No final da década de 1990, além do grupo tradicional de carimbó – ritmo musical típico da Amazônia que mistura elementos indígenas, africanos e portugueses –, Borboletas do Mar, o baile da Chiquita, tem contado com a apresentação de shows e performances de inúmeros artistas apoiadores e simpatizantes desse movimento. Longe de estar distante de conflitos, a Festa da Chiquita, continua sendo alvo constante de controvérsias e disputas em torno do Círio. Nesse sentido, um dos momentos de maior tensão ocorreu em 2004 , quando o Instituto de Patrimônio Histórico e Artístico Nacional (IPHAN), realizou e apresentou o Dossiê onde registrava o Círio de Nazaré como Patrimônio Imaterial Nacional, sendo que, nesta ocasião todas as procissões e festividades ligadas ao evento, que ocorrem durante a quinzena do Círio, foram incorporadas no registro, menos a Festa da Chiquita, devido às discriminações da Igreja, e da própria Diretoria do Círio, que inicialmente conseguiram retirar a mesma do processo, alegando que uma festa gay não poderia ser inserida no contexto da Festividade do Círio. Contudo, a partir da disputa, envolvendo setores da Igreja, e organizadores da Festa da Chiquita, esta última, saiu vitoriosa, e conseguiu o direito de fazer parte do Dossiê IPHAN, sendo finalmente integrada às comemorações do Círio, ainda que seja negada pela Igreja, como parte das celebrações em homenagem à Nossa Senhora de Nazaré.

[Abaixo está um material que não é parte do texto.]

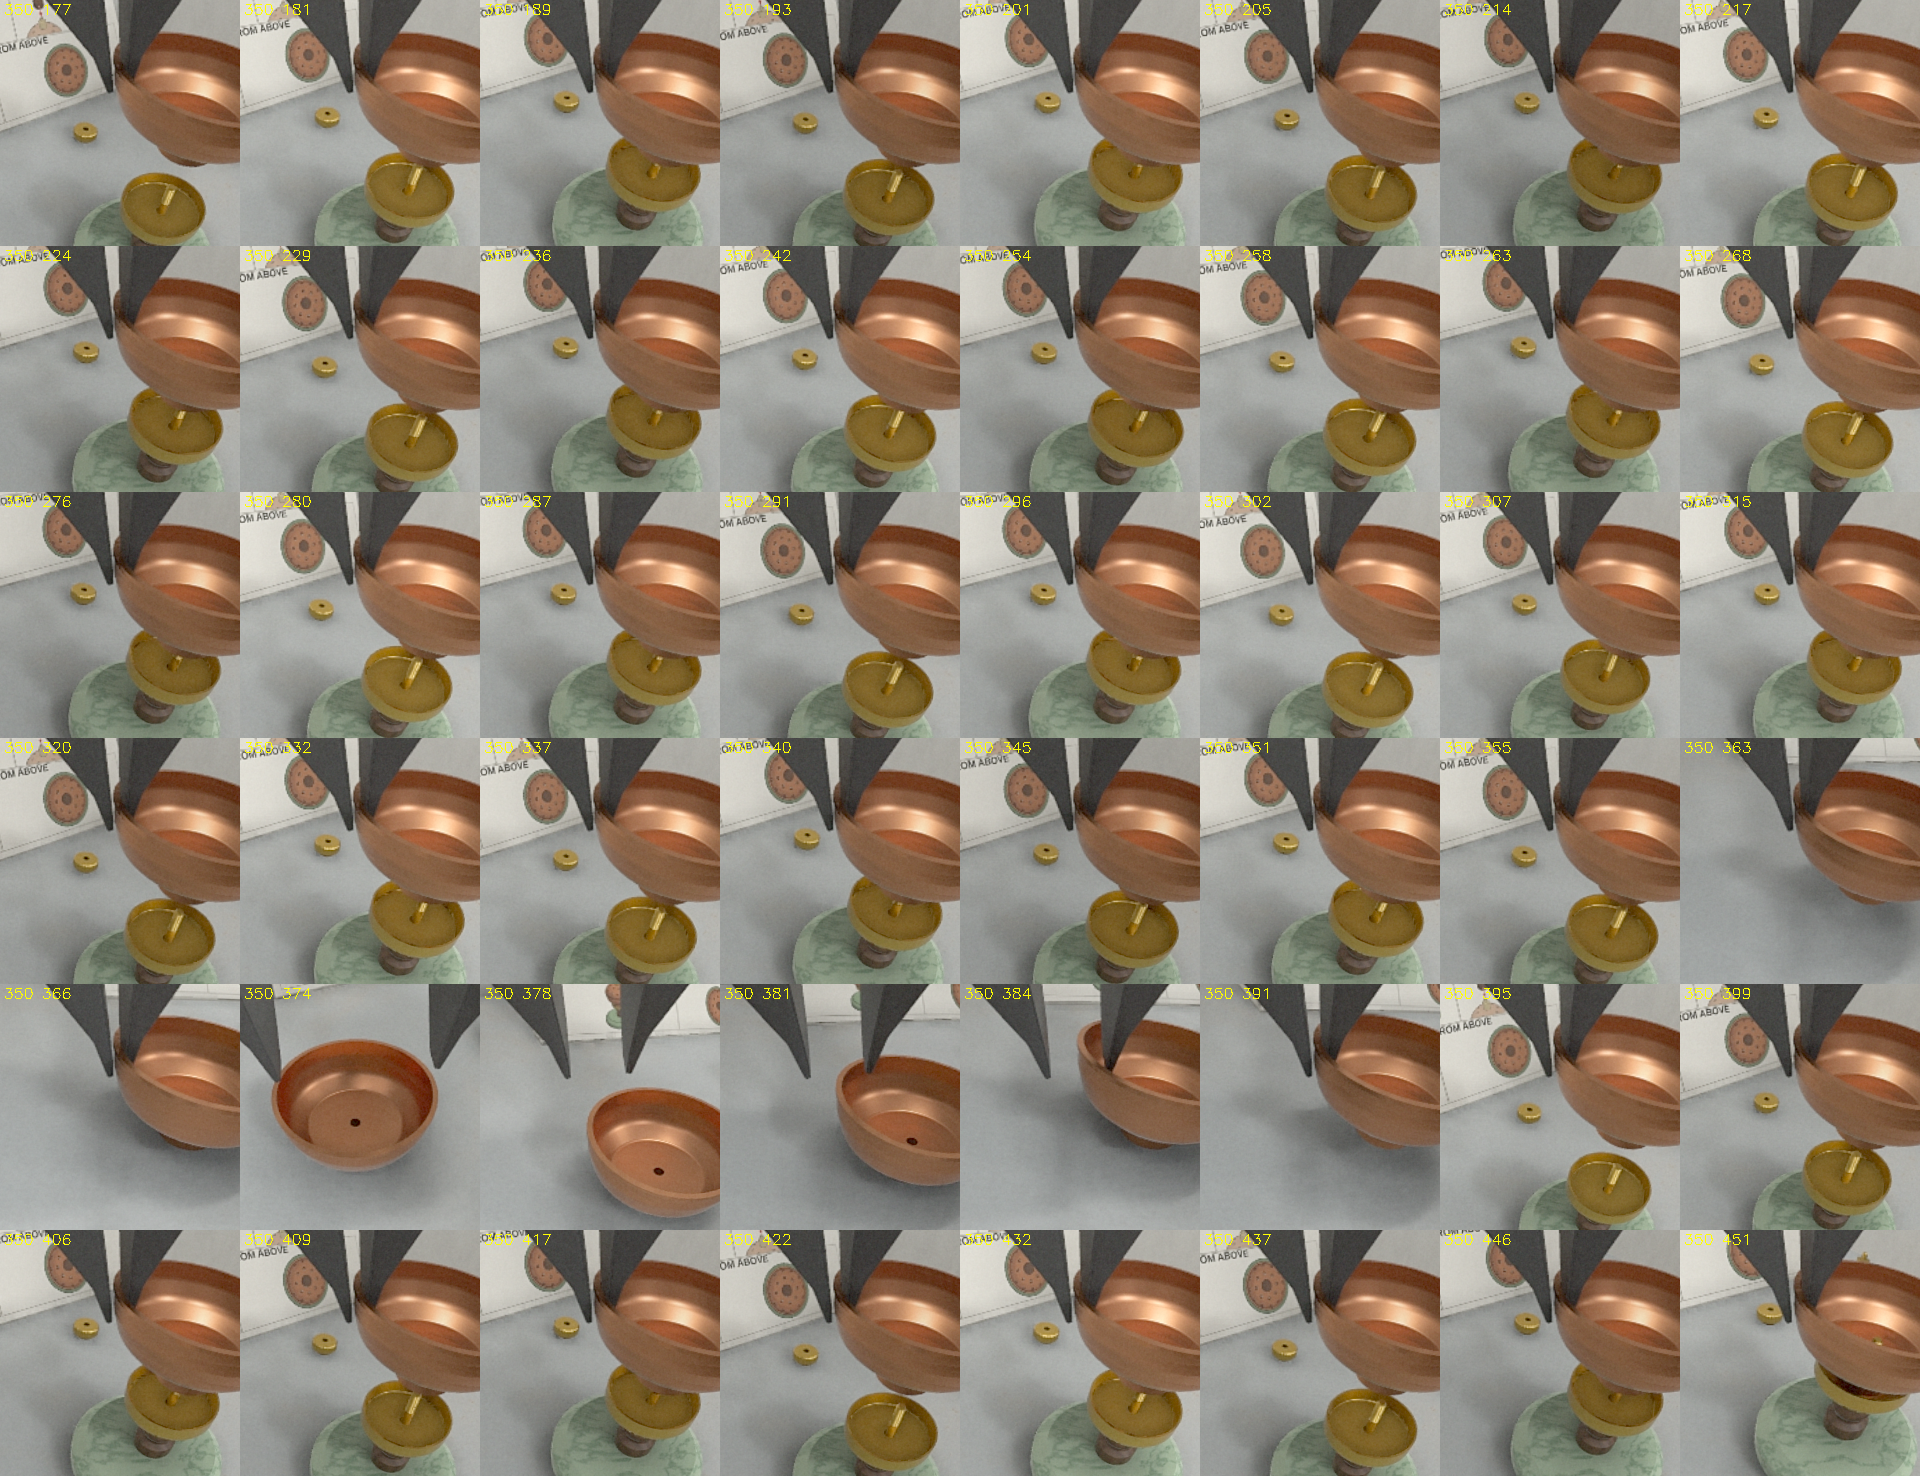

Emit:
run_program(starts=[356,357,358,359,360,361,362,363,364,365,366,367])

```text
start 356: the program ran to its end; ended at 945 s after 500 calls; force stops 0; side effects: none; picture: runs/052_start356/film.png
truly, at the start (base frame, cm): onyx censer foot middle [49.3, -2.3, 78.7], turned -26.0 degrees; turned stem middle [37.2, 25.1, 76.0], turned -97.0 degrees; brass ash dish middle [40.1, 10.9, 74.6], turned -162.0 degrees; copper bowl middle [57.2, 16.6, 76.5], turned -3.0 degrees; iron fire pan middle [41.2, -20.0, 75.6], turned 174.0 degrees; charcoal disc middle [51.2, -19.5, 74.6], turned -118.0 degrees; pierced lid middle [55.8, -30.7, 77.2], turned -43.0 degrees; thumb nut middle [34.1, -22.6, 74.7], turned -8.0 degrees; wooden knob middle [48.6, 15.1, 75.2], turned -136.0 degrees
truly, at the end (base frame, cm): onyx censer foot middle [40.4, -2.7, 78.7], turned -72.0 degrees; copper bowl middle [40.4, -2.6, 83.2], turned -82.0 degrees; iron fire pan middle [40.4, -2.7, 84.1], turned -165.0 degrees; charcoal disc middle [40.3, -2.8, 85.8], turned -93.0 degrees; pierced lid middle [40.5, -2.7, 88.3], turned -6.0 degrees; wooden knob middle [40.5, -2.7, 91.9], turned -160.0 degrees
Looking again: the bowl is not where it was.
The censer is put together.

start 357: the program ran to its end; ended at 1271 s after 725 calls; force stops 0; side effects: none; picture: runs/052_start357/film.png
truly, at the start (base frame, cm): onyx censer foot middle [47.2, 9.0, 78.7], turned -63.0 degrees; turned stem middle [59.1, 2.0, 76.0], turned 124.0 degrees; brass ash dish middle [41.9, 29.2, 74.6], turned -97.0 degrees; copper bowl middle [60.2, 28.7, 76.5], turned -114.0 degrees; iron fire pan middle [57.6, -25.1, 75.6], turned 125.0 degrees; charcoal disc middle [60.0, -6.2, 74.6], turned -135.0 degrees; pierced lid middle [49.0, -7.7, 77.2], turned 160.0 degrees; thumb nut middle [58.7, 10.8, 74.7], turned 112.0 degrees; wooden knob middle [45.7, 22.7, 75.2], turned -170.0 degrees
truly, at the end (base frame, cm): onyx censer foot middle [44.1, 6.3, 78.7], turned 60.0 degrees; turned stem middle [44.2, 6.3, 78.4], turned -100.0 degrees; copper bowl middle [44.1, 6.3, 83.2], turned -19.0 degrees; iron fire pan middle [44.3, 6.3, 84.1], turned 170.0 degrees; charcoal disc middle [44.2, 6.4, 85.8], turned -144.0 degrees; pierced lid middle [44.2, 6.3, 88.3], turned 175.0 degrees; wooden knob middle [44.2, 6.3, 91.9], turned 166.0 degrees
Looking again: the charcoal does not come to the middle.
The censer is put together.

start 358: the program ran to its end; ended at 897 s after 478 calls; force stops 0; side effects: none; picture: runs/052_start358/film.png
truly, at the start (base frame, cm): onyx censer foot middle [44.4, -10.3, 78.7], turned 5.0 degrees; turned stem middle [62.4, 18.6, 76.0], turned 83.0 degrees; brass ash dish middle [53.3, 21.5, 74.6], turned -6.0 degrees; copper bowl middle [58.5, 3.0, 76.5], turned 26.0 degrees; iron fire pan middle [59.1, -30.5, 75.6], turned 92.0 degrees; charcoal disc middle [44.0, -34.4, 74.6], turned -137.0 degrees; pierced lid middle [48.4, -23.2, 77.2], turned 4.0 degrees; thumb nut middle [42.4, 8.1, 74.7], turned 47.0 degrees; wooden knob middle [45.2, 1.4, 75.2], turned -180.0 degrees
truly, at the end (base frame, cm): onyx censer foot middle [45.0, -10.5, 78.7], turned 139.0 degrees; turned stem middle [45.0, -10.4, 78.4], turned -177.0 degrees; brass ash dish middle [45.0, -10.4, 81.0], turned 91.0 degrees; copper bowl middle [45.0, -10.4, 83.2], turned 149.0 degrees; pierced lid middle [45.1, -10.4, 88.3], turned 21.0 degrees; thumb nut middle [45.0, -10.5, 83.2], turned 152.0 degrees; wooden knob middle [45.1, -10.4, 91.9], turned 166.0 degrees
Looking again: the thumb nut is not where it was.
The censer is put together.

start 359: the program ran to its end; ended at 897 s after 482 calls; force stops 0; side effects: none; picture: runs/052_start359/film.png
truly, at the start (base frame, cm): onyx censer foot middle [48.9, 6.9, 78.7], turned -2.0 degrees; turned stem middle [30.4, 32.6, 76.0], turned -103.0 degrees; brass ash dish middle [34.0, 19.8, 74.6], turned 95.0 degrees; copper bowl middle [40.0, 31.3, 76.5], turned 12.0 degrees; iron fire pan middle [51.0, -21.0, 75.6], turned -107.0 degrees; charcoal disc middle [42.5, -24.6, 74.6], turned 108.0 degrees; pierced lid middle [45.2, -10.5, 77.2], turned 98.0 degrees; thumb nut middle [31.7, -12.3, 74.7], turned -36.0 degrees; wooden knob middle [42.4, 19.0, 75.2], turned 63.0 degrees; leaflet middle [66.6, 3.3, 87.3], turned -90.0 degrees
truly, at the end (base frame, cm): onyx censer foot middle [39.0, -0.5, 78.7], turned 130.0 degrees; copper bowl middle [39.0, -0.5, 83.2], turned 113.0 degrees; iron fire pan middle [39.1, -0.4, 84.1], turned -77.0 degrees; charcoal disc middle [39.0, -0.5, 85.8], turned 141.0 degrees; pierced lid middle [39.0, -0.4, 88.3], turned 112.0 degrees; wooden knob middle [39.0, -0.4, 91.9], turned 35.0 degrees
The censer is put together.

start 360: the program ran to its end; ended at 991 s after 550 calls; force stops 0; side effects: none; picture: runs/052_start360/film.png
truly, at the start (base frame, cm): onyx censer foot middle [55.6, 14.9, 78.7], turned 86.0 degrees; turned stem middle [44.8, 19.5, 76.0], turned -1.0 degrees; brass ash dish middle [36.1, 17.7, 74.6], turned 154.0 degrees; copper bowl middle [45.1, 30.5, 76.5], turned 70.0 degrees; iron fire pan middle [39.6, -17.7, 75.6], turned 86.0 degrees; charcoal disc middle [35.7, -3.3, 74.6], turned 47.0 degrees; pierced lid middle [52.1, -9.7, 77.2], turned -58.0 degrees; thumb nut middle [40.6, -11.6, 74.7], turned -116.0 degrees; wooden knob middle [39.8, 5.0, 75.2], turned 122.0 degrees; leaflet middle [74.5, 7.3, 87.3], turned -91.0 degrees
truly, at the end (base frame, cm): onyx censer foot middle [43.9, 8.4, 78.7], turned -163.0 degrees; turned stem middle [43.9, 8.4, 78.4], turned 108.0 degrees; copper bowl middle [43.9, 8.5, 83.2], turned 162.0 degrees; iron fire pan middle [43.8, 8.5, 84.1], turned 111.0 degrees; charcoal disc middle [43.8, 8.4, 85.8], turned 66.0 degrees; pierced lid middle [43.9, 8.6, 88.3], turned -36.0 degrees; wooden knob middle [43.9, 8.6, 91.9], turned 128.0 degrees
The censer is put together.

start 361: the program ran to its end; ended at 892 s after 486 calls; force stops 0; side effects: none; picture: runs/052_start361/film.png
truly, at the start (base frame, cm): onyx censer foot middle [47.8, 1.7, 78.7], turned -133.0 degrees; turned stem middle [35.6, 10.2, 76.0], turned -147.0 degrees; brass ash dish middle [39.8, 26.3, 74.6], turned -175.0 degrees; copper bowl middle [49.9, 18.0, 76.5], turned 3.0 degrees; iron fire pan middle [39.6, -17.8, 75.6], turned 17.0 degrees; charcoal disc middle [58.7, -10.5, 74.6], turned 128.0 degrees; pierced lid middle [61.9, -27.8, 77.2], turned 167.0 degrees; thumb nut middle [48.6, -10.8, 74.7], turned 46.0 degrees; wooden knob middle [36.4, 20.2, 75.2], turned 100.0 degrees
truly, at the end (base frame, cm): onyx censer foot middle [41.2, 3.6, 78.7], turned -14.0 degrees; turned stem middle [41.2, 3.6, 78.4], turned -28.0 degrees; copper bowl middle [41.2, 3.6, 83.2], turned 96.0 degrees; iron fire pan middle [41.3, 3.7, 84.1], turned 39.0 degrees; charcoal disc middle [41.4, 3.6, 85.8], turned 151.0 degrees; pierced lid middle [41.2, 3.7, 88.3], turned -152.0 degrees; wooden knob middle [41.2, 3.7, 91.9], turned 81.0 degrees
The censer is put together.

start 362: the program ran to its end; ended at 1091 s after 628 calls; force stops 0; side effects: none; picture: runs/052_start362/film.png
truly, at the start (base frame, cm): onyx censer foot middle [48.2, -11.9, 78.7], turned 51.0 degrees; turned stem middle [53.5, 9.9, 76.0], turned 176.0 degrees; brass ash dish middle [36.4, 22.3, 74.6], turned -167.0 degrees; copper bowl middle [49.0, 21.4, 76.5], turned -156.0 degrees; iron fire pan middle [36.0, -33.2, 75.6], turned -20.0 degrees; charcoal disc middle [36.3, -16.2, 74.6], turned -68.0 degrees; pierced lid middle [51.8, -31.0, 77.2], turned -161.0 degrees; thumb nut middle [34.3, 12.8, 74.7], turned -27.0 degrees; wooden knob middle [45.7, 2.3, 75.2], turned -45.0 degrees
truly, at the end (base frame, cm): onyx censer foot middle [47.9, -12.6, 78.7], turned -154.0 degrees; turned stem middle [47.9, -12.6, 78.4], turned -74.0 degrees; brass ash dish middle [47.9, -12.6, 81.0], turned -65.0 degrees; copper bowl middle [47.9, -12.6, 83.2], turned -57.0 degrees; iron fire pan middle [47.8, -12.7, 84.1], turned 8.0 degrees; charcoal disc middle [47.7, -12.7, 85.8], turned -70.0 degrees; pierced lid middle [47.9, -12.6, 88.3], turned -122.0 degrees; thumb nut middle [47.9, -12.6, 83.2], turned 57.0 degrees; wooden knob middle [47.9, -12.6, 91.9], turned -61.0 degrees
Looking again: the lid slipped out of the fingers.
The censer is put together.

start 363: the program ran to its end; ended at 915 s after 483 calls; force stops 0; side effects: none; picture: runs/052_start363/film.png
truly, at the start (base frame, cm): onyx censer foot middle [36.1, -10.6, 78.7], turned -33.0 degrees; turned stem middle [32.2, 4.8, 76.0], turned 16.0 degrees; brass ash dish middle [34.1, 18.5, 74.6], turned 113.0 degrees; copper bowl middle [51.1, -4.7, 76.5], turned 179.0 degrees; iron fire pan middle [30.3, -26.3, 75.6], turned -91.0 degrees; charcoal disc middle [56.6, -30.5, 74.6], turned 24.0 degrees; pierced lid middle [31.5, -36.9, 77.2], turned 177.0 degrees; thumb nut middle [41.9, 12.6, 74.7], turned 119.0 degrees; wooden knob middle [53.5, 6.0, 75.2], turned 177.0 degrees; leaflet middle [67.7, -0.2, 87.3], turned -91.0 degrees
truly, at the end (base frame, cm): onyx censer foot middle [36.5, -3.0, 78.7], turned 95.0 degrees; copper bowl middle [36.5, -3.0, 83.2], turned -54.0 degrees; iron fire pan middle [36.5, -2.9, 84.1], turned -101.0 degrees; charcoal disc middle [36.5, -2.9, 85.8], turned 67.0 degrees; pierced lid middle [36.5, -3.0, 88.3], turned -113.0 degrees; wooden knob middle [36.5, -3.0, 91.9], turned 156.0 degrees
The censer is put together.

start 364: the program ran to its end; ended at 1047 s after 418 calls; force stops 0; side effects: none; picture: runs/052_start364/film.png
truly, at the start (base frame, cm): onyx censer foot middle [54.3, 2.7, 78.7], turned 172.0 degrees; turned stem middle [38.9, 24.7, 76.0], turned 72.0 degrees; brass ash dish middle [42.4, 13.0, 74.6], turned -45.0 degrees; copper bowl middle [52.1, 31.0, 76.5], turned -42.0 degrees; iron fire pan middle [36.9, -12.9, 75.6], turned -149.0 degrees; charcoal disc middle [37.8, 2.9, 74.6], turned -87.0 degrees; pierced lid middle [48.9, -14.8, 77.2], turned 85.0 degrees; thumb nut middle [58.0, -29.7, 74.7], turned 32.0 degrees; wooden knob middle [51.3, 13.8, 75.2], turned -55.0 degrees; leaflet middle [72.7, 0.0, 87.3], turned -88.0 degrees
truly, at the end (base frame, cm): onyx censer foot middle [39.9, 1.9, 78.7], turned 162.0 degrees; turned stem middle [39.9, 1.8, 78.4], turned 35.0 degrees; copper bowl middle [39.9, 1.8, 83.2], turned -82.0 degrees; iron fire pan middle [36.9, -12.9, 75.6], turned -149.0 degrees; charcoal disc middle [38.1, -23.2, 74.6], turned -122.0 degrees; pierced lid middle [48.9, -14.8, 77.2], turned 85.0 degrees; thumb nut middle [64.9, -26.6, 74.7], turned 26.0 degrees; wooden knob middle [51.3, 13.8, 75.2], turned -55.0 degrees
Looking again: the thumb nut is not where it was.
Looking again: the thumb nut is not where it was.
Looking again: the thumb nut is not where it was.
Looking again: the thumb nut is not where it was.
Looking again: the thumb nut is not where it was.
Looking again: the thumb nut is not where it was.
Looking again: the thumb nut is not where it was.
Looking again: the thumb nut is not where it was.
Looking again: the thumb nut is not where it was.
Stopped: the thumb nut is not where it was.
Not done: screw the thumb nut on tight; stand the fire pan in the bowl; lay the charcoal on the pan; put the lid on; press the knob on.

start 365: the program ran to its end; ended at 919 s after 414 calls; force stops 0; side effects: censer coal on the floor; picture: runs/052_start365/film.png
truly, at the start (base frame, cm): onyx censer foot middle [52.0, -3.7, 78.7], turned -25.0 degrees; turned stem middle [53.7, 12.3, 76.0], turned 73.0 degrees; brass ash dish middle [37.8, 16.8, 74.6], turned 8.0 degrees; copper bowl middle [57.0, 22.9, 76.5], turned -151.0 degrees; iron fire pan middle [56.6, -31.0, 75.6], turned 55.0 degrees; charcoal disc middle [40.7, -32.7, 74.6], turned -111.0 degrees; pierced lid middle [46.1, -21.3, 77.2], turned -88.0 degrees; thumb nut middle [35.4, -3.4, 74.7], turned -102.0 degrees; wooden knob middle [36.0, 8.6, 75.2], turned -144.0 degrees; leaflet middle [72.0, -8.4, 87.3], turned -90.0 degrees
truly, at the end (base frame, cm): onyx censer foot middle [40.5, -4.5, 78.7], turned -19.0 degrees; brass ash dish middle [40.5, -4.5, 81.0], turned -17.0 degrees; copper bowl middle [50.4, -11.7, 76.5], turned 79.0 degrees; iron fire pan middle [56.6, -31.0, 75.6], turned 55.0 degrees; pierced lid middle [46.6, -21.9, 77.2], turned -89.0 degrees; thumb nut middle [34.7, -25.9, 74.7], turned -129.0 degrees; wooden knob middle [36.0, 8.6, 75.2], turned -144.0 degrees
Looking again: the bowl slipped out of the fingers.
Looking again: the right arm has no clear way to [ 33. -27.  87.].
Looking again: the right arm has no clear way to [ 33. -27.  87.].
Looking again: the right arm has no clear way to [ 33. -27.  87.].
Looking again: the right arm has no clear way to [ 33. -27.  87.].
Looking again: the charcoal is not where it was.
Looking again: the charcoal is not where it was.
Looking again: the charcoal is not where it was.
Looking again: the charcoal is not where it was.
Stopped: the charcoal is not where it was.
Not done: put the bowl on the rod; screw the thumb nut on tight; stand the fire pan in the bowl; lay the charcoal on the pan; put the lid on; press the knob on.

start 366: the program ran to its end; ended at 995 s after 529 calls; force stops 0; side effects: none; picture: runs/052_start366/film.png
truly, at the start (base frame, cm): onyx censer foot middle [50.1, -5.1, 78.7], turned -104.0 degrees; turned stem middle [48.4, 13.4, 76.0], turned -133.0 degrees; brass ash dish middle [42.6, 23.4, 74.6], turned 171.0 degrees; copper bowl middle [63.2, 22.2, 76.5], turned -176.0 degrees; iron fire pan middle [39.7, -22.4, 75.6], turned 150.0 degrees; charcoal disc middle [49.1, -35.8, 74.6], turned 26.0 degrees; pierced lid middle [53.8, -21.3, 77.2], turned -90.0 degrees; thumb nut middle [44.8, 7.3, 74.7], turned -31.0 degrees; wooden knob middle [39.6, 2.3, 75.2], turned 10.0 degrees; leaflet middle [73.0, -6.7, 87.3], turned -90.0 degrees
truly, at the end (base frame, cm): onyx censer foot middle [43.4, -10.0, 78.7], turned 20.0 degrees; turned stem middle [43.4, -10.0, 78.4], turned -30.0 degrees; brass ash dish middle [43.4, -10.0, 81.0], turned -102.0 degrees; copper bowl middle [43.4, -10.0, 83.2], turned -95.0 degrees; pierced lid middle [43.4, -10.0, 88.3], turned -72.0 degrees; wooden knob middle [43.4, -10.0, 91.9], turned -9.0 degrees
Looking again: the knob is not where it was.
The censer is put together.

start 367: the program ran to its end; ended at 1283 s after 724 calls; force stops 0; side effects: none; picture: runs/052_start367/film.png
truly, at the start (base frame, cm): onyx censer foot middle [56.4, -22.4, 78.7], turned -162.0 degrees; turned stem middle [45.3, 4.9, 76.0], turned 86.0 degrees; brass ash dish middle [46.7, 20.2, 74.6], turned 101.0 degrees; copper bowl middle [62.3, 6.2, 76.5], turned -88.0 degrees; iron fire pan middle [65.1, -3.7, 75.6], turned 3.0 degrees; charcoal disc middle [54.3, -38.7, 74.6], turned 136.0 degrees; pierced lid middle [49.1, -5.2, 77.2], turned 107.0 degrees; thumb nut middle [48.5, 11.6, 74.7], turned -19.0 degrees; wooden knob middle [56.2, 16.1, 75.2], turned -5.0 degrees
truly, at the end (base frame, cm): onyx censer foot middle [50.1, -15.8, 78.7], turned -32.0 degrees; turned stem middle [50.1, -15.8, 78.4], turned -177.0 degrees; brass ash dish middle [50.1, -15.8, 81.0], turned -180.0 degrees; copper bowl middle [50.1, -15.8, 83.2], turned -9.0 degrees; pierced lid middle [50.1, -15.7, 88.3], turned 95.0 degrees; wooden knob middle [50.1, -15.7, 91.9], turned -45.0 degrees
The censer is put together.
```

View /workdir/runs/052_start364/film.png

A despeito dos conflitos e controvérsias, e das novas configurações que a Festa da Chiquita adquiriu ao longo dos anos, seus participantes, estando aí incluídos, tanto os seus organizadores quanto seus simpatizantes, a compreendem não apenas como uma forma de reivindicar e legitimar direitos da comunidade LGBT, mas também como uma forma de expressar à sua devoção a Virgem de Nazaré. O fato é que, a Festa da Chiquita, ao longo dos seus mais de quarenta anos de existência se tornou um dos símbolos tradicionais do Círio, conseguindo atrair um público expressivo de pessoas de Belém e de turistas, que se reúnem todos os anos para celebrar a vida, e à sua maneira demonstrar sua fé e amor a Nossa Senhora.